Fondazione Istituto di Ricovero e Cura a Carattere Scientifico (IRCCS) Ca' Granda Ospedale Maggiore Policlinico, Angelo Bianchi Bonomi Hemophilia and Thrombosis Center, Milan, Italy; and.
Department of Pathophysiology and Transplantation, Università degli Studi di Milano, Milan, Italy.
Blood. 2020 Nov 5;136(19):2125-2132. doi: 10.1182/blood.2019000962.
Thrombotic thrombocytopenic purpura (TTP) is an acute, life-threatening thrombotic microangiopathy (TMA) caused by acquired or congenital severe deficiency of ADAMTS13. Pregnancy is a recognized risk factor for precipitating acute (first or recurrent) episodes of TTP. Differential diagnosis with other TMAs is particularly difficult when the first TTP event occurs during pregnancy; a high index of suspicion and prompt recognition of TTP are essential for achieving a good maternal and fetal outcome. An accurate distinction between congenital and acquired cases of pregnancy-related TTP is mandatory for safe subsequent pregnancy planning. In this article, we summarize the current knowledge on pregnancy-associated TTP and describe how we manage TTP during pregnancy in our clinical practice.

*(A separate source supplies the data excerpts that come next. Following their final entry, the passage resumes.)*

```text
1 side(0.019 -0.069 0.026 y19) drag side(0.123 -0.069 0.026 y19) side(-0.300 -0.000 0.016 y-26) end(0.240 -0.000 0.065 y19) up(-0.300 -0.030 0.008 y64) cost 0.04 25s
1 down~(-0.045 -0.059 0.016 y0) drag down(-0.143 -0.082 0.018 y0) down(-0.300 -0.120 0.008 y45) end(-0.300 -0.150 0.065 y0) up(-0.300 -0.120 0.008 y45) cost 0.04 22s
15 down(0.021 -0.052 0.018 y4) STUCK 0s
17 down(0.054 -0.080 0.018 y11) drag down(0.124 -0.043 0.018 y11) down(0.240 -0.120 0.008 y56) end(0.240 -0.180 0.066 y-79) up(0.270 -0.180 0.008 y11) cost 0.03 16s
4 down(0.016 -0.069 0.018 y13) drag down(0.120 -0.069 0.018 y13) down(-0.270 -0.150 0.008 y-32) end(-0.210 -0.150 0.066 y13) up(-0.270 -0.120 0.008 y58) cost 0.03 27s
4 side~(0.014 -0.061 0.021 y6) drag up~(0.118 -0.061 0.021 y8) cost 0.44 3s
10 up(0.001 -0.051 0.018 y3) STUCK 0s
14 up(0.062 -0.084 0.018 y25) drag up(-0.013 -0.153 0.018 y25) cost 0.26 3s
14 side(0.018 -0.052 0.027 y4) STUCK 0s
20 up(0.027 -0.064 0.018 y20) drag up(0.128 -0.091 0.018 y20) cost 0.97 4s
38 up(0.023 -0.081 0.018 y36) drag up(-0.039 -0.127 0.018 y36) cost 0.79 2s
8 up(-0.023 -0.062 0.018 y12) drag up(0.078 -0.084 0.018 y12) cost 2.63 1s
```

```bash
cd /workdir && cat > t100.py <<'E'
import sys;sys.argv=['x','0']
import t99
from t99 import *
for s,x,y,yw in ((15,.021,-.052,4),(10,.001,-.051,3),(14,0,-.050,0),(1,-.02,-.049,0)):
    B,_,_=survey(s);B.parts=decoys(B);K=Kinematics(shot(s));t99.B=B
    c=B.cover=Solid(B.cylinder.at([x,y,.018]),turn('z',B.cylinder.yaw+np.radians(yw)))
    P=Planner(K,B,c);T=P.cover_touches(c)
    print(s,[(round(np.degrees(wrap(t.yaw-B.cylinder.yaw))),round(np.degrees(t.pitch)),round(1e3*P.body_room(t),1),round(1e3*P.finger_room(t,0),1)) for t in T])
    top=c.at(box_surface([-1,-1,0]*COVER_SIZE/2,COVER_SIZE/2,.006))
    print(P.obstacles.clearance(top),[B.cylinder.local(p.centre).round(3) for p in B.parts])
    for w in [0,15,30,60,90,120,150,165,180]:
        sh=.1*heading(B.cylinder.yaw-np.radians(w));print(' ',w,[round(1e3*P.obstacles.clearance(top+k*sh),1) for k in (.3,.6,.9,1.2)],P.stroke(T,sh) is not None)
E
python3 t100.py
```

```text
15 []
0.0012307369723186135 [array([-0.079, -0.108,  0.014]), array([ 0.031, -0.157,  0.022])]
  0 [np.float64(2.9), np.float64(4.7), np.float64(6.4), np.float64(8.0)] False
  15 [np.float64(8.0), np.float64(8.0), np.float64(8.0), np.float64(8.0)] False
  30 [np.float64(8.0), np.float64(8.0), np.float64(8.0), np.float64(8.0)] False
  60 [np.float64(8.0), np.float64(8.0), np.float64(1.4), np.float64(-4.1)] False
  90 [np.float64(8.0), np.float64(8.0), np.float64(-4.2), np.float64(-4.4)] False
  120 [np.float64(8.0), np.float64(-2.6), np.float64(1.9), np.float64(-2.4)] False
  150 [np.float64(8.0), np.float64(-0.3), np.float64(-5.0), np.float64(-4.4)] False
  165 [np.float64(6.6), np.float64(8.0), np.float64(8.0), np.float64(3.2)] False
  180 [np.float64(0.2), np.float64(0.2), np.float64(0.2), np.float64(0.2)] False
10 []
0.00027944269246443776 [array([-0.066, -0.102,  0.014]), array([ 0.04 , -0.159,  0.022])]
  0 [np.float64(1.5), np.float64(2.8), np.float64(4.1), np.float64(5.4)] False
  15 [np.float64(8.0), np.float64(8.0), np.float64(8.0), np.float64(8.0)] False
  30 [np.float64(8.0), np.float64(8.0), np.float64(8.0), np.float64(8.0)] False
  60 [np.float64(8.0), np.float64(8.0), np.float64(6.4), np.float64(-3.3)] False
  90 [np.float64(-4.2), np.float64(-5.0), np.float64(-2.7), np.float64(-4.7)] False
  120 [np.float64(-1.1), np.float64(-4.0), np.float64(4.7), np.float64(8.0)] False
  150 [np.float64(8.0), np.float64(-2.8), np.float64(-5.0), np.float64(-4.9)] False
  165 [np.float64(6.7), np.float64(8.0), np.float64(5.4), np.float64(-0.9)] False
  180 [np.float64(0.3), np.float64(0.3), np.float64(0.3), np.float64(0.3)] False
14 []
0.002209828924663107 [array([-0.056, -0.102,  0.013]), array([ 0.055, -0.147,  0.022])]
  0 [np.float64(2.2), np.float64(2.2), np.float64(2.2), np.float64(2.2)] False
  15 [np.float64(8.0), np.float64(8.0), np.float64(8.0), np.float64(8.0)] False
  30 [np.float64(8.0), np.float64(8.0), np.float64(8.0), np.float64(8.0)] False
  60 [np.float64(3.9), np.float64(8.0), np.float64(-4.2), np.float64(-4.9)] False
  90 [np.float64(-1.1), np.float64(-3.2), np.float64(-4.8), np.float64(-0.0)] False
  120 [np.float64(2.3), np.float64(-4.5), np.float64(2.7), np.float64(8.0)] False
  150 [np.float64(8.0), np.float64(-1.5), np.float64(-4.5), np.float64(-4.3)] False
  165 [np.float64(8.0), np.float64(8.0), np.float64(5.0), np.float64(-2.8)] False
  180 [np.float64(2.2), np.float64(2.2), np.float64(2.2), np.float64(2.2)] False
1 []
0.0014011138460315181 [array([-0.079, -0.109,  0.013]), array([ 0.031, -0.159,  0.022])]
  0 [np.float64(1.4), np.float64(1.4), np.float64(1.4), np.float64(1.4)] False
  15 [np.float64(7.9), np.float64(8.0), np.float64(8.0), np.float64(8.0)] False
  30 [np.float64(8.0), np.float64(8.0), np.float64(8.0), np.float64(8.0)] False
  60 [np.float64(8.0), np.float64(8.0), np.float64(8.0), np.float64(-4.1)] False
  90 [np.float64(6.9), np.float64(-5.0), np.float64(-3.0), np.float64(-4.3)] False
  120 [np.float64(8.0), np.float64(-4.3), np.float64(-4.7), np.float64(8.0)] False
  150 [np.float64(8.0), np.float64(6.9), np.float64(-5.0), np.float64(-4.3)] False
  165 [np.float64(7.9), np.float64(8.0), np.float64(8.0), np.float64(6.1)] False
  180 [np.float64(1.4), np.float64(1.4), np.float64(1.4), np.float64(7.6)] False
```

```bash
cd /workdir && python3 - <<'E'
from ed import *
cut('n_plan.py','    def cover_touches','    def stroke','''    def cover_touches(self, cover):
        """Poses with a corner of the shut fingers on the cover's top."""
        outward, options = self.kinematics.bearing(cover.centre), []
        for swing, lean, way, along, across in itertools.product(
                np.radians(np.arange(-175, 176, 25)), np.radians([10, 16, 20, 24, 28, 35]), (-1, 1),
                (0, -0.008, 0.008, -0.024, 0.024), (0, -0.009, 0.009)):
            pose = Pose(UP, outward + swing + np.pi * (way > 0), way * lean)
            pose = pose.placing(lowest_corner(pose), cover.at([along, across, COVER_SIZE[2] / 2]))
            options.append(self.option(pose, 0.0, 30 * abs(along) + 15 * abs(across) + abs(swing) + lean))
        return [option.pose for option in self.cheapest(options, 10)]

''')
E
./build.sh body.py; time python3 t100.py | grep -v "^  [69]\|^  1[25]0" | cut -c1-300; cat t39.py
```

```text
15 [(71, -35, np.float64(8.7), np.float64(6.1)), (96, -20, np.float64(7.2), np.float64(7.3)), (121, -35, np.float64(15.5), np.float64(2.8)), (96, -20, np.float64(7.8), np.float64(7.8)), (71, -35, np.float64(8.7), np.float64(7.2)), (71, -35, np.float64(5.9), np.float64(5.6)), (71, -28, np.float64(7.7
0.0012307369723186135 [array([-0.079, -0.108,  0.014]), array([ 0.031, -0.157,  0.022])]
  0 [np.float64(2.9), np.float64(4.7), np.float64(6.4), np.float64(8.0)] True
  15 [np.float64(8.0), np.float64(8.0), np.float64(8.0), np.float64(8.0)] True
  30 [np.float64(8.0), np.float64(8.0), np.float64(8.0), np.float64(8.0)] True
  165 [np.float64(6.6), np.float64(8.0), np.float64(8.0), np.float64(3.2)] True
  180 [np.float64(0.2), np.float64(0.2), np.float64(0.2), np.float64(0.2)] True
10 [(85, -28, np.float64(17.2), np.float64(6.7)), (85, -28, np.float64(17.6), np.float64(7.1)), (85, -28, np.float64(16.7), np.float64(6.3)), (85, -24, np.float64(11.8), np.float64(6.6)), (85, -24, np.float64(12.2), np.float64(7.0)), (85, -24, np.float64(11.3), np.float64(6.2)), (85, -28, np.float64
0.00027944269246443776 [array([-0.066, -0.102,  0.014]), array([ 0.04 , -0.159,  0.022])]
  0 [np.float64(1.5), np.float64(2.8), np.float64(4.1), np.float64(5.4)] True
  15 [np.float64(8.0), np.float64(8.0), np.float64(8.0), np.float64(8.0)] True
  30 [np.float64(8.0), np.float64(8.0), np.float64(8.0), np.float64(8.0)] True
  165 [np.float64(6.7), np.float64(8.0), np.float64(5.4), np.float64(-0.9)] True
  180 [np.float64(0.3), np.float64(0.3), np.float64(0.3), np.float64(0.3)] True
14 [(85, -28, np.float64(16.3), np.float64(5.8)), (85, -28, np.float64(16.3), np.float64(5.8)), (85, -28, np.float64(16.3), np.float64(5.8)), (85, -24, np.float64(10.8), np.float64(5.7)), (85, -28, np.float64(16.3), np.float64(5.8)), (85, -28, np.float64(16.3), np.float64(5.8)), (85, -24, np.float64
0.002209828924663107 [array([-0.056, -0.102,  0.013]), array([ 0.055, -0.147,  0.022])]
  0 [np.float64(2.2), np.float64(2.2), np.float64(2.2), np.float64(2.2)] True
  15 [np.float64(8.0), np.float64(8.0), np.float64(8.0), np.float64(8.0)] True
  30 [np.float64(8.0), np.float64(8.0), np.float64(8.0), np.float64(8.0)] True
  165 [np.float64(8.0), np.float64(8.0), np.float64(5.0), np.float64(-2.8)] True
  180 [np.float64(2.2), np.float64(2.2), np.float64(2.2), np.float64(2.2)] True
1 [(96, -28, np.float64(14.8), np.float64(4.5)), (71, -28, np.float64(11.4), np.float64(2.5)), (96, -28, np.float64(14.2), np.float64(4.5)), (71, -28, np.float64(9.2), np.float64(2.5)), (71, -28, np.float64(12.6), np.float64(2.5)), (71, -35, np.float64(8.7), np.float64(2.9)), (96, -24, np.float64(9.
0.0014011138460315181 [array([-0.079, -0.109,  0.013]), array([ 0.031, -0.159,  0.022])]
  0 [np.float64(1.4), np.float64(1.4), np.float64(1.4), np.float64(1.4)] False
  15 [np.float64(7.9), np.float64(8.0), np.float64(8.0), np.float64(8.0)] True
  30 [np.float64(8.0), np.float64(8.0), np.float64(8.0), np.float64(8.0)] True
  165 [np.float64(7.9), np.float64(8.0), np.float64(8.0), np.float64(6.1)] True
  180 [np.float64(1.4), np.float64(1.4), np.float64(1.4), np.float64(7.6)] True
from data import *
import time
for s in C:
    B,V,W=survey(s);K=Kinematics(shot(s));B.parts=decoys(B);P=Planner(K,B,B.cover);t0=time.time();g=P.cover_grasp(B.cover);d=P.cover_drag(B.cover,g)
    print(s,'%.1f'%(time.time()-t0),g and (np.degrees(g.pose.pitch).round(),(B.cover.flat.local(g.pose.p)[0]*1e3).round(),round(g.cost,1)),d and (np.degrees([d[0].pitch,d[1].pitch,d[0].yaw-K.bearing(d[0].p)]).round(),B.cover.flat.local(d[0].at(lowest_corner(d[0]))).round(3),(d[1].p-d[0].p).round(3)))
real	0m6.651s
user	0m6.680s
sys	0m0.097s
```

血栓性血小板减少性紫癜(TTP)是一种由获得性或先天性严重 ADAMTS13 缺乏引起的急性、危及生命的血栓性微血管病(TMA)。妊娠是促发急性(首发或复发)TTP 发作的已知危险因素。当首次 TTP 事件发生在妊娠期间时,与其他 TMA 的鉴别诊断特别困难;高度怀疑和及时识别 TTP 对于实现良好的母婴结局至关重要。准确区分妊娠相关性 TTP 的先天性和获得性病例对于安全的后续妊娠规划是必需的。本文总结了与妊娠相关 TTP 的现有知识,并描述了我们在临床实践中如何管理妊娠期间的 TTP。